In South Australia, as the share of renewable energy has increased, the state's consumers have gone from having the highest prices in Australia to the third lowest behind Tasmania and Victoria.
Victorian prices are low because there is oversupply.
The real key to getting sustainably lower prices is to build more supply and use less gas. The less gas that's used the lower wholesale prices will be.
Building more wind generation, and more batteries (five gigawatts of batteries equal to roughly 25pc of average power demand are under construction) will result in less gas being used in the evenings and also make coal generation less economic.
Third, in regard to the environment, it's clear that building wind and solar and some transmission will change the look of the areas where it's built.
Mr Joyce talks about 28,000 kilometres of transmission but in fact it's 6000km to 2035 at which time all coal is modelled to have exited.
That compares with the hundreds of thousands of kilometres of wires and poles already built that each of us benefits from every day. Ninety Nine per cent people are connected by wires and poles to the grid and pleased about it.

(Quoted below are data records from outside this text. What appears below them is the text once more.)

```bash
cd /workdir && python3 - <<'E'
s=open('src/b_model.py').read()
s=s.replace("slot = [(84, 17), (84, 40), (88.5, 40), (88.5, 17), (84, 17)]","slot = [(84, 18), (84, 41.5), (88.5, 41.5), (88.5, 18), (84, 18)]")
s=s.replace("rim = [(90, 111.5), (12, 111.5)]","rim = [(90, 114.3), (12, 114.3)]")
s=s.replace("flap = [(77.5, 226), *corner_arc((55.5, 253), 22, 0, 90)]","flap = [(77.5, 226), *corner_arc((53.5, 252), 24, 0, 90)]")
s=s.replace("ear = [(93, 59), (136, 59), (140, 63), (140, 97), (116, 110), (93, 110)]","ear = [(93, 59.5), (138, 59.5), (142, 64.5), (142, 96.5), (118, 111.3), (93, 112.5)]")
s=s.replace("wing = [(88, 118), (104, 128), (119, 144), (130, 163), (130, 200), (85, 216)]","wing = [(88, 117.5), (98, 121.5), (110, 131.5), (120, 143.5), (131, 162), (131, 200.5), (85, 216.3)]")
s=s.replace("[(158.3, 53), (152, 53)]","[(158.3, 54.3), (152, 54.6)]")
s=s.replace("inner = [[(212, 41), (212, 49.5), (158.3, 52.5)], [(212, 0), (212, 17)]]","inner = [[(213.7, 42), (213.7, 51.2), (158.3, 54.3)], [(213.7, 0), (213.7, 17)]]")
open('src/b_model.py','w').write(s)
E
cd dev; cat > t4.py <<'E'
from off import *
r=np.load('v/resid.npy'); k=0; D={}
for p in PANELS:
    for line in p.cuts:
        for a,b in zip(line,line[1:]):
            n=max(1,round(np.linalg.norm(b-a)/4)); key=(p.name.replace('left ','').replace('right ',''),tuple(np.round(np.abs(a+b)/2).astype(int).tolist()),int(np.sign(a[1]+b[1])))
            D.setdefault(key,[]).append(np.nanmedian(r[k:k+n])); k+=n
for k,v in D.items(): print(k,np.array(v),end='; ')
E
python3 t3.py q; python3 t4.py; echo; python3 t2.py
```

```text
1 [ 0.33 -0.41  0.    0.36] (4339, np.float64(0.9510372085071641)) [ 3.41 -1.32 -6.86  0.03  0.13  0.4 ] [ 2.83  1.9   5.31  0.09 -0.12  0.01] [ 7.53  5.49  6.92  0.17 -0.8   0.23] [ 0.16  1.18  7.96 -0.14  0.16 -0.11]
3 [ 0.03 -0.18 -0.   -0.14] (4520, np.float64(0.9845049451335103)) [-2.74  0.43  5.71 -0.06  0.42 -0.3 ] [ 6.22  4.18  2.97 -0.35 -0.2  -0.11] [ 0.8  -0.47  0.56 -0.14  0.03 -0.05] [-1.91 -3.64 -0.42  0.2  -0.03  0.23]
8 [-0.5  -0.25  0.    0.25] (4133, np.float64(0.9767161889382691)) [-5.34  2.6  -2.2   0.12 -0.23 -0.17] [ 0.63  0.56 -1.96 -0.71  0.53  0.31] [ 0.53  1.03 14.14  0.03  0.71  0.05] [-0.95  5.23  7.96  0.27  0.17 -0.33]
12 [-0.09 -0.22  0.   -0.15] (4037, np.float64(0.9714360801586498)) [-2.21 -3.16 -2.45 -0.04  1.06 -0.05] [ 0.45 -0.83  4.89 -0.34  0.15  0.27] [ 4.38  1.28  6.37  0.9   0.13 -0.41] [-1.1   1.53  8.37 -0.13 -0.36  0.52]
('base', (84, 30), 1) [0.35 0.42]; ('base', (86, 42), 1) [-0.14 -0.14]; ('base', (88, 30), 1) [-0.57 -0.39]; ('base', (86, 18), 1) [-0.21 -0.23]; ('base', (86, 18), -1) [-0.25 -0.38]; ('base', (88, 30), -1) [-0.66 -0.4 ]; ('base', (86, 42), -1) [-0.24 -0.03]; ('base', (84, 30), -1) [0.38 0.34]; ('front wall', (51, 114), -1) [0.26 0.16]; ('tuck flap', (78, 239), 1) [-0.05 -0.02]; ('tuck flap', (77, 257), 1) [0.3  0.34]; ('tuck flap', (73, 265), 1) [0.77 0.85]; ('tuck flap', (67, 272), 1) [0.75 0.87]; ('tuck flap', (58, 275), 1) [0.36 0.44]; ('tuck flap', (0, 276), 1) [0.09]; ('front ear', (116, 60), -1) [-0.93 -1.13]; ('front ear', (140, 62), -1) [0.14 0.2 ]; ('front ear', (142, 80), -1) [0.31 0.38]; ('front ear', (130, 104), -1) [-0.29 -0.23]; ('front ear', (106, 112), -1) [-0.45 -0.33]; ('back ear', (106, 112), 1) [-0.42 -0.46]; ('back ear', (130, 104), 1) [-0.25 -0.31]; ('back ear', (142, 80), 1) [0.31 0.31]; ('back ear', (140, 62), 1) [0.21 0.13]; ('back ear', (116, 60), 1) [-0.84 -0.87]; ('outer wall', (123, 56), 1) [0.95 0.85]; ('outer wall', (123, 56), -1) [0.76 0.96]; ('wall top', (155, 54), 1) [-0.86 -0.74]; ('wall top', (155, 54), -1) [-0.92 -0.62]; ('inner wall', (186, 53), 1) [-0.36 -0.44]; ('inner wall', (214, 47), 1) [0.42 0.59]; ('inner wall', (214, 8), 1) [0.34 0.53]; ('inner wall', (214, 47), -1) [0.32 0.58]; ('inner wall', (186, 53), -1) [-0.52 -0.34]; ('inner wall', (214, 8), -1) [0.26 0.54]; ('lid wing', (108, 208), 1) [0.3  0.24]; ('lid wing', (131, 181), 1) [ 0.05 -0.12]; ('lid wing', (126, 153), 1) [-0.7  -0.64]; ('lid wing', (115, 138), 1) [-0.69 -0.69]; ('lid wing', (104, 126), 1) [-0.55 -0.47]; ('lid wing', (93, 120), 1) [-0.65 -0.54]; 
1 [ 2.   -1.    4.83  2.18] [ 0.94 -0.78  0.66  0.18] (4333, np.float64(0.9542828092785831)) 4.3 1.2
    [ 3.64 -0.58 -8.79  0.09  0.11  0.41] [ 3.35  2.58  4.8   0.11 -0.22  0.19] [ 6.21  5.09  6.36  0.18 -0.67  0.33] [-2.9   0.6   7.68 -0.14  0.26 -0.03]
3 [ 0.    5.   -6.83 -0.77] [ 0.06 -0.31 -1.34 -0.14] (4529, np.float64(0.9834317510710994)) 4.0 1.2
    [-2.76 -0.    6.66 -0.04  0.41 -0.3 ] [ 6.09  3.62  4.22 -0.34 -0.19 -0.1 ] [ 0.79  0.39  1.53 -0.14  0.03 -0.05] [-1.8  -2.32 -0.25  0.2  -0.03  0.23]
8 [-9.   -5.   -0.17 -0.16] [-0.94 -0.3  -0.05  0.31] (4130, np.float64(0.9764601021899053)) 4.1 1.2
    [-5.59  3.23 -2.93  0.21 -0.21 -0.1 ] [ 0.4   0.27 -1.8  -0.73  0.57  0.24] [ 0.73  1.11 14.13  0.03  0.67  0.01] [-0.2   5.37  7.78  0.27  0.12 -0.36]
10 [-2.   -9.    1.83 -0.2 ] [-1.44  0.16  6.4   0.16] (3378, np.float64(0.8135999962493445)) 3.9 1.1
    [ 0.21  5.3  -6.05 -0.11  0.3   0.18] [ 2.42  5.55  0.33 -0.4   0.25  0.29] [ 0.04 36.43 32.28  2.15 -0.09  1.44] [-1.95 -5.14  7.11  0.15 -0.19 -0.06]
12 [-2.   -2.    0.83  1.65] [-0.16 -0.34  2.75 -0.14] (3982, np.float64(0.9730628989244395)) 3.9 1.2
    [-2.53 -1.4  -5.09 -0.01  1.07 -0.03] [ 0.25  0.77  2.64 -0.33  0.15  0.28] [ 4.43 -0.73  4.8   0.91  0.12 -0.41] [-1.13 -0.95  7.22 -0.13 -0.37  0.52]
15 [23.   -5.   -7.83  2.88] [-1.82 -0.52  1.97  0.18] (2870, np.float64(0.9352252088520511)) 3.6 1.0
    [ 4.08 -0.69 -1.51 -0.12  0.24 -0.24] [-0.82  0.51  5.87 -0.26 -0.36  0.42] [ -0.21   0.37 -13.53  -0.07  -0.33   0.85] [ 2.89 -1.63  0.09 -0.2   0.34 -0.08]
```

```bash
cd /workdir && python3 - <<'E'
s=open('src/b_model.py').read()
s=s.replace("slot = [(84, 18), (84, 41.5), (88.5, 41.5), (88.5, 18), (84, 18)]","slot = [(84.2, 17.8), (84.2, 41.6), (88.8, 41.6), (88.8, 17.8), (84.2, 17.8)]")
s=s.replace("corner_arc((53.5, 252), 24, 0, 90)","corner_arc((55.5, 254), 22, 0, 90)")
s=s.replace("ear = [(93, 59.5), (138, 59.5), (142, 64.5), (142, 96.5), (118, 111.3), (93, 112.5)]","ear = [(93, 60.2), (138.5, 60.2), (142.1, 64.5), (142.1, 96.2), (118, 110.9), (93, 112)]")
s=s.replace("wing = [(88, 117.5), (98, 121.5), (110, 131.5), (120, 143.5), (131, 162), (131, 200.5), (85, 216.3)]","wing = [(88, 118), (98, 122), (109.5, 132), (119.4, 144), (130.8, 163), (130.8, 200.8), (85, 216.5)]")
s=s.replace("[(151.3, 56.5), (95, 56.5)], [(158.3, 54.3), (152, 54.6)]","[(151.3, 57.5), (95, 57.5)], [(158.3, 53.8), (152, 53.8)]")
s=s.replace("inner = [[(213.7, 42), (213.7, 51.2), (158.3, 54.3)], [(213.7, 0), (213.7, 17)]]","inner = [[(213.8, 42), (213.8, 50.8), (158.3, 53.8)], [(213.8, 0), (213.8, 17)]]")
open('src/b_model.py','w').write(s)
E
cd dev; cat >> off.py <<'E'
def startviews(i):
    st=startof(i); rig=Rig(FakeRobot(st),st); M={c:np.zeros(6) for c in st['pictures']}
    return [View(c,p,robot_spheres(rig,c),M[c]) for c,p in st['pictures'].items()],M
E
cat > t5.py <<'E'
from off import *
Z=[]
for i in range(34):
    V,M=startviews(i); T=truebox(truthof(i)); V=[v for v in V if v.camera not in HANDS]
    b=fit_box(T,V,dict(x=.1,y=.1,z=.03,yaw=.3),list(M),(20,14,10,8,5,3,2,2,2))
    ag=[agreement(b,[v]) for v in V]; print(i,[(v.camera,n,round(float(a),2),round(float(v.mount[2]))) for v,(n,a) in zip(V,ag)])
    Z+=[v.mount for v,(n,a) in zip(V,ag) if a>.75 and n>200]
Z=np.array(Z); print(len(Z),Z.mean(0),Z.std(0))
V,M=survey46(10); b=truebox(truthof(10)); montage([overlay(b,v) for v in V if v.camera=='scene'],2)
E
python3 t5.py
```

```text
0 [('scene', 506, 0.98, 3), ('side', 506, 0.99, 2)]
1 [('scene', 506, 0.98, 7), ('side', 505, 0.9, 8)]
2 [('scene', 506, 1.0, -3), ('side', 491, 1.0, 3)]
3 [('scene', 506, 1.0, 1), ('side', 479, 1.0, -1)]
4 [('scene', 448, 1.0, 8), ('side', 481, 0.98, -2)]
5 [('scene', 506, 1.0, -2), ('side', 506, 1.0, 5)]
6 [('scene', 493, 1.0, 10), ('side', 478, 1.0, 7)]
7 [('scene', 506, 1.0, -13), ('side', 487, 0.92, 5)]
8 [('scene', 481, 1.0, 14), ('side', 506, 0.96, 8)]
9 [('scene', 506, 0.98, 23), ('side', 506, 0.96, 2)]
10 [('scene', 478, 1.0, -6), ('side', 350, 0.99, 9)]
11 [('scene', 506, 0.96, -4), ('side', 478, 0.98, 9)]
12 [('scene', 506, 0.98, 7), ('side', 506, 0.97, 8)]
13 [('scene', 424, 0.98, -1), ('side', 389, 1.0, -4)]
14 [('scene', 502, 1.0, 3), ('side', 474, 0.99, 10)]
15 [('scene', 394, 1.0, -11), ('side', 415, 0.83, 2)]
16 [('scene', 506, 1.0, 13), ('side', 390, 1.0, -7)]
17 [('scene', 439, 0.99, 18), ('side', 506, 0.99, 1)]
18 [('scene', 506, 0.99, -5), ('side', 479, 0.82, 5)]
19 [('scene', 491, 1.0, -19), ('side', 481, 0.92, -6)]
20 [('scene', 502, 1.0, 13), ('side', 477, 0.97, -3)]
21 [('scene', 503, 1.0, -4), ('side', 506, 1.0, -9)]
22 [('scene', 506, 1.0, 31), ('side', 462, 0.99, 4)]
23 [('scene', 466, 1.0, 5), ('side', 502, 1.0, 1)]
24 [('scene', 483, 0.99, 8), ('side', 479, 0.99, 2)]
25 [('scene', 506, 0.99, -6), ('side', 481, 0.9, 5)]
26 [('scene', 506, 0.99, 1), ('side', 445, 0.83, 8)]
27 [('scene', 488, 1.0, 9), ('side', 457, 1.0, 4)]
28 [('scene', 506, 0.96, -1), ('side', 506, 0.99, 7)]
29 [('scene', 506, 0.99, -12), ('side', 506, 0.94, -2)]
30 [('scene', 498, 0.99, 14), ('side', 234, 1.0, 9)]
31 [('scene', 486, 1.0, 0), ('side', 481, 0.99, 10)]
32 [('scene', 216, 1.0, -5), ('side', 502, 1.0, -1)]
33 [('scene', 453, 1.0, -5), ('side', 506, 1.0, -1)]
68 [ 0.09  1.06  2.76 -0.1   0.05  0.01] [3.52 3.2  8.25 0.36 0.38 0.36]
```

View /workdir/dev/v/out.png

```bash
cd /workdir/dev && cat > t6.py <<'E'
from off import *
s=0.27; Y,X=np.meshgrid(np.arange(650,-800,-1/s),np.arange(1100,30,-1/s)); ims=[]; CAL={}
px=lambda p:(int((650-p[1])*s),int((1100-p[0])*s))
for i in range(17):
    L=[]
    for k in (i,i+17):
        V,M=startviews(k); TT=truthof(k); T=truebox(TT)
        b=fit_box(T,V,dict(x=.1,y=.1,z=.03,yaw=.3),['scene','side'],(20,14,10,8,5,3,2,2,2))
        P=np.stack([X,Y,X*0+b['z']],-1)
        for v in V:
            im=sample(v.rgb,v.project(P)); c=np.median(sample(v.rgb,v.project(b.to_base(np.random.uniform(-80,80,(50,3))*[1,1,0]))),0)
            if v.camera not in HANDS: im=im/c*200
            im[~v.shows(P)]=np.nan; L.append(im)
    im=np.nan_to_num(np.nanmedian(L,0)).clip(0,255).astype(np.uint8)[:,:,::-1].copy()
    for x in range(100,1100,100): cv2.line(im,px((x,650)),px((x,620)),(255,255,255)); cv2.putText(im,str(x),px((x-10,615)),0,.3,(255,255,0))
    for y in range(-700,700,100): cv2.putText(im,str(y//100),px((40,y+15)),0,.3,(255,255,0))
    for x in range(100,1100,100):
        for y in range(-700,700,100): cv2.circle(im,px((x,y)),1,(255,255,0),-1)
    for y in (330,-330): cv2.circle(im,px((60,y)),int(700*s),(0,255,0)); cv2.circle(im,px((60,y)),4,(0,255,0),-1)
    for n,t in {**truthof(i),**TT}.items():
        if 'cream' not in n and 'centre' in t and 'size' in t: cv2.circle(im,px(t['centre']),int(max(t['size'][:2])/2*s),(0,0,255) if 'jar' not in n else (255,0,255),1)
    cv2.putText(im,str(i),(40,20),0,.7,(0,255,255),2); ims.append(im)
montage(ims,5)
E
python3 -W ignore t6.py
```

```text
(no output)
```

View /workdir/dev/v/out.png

![Farmers are trialling the use of renewable energy as Australia pursues net-zero emissions targets. Picture supplied by Australian Conservation Foundation handout Farmers are trialling the use of renewable energy as Australia pursues net-zero emissions targets. Picture supplied by Australian Conservation Foundation handout](/images/transform/v1/crop/frm/36FM9qHpEAtS8daVXYFgHBA/15c233a2-9183-48b0-ab26-63932bba00cf.jpg/r0_148_800_598_w1200_h678_fmax.jpg)
Personally as a model plane flyer and admirer of technology, as well as nature, I actually love the look of wind turbines in the way that some love a fancy car, but I know I'm different to most.
However, I will point out that once something is in place for a while you tend to forget about it. It just fades into the background.
I look at the Uralla solar farm and I don't see anything too terrifying.
Increasingly sheep are moved into solar farms, some crops benefit from the shade.
More than 15 years ago AGL flew us analysts in helicopters over the wind turbines in South Australia. Residents there weren't too unhappy then and 15 years later you don't hear too much about the issue in that region.
Country residents rightly value their environment and their way of life.
I argue that the best way to sustain that is to welcome some investment, to make sure it's in the best places and that we all work together to sustain the Australian way of life for our future generations.